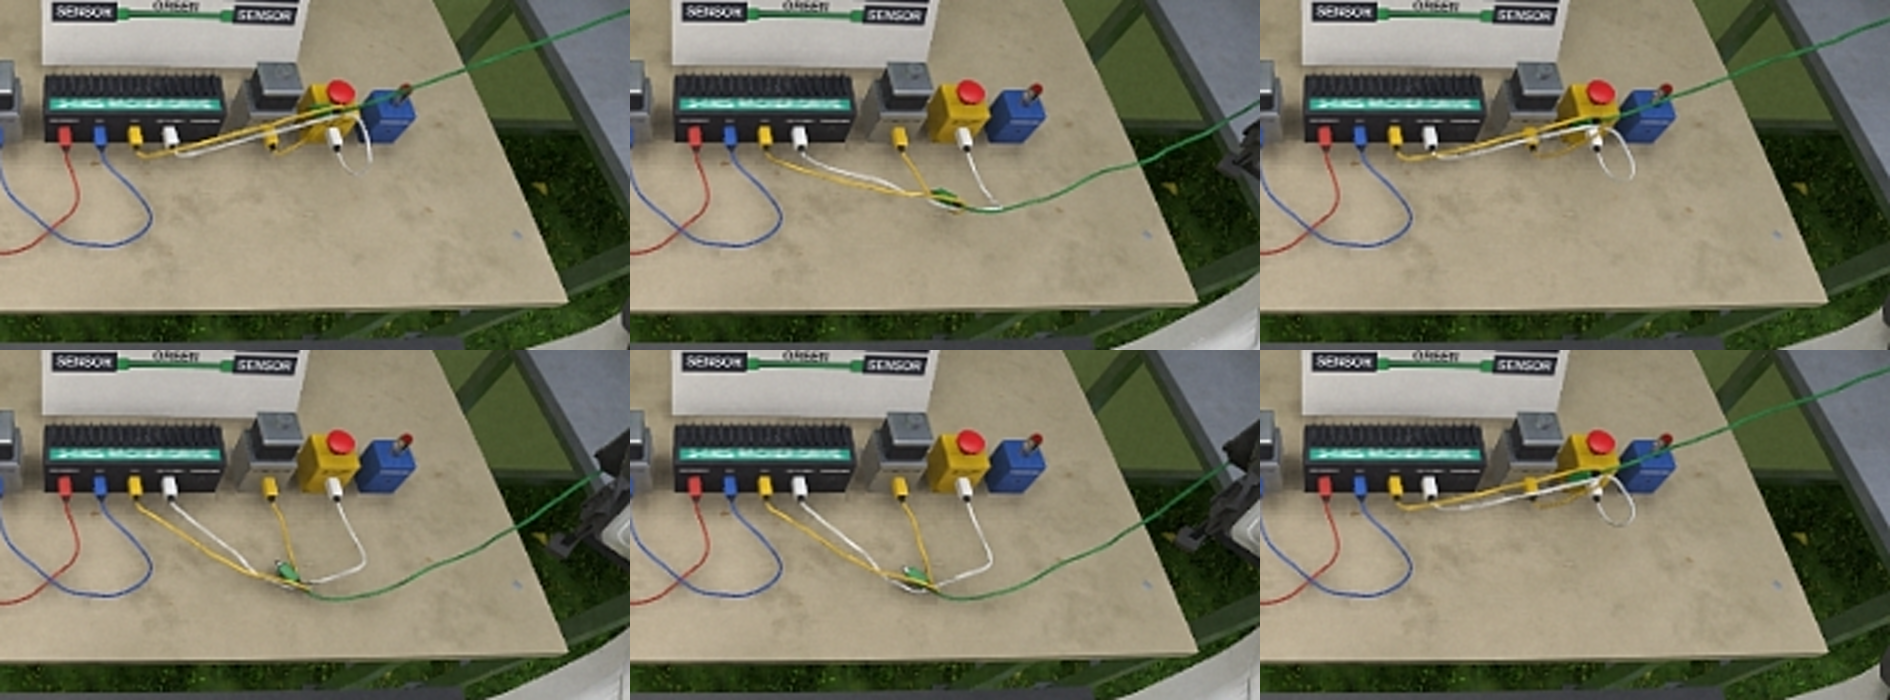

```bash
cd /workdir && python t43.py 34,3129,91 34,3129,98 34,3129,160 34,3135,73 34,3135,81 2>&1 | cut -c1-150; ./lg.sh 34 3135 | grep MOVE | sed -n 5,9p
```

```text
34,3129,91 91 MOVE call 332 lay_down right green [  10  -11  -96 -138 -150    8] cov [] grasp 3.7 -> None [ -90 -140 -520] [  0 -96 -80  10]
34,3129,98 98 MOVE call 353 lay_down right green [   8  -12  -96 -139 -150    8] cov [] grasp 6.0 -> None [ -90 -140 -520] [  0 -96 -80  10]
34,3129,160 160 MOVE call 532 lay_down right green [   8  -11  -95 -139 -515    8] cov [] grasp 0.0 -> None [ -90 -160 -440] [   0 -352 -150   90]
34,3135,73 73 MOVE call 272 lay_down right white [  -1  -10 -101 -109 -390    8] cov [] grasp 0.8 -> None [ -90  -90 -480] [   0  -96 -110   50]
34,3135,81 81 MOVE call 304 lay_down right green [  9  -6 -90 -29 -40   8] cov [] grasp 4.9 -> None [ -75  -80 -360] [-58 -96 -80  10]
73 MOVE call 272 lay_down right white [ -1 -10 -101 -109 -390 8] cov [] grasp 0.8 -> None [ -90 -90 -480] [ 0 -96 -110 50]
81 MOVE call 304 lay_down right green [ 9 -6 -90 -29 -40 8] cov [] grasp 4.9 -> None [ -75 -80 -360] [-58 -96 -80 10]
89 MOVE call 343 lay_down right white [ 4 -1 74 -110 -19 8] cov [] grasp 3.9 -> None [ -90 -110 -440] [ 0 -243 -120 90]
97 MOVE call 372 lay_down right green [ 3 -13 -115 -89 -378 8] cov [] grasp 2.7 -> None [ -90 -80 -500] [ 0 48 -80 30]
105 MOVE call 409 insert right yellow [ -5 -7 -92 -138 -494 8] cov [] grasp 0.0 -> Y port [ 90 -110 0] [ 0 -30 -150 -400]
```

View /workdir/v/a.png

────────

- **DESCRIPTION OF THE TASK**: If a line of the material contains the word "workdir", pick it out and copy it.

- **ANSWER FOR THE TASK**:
cd /workdir && python t43.py 34,3129,91 34,3129,98 34,3129,160 34,3135,73 34,3135,81 2>&1 | cut -c1-150; ./lg.sh 34 3135 | grep MOVE | sed -n 5,9p
View /workdir/v/a.png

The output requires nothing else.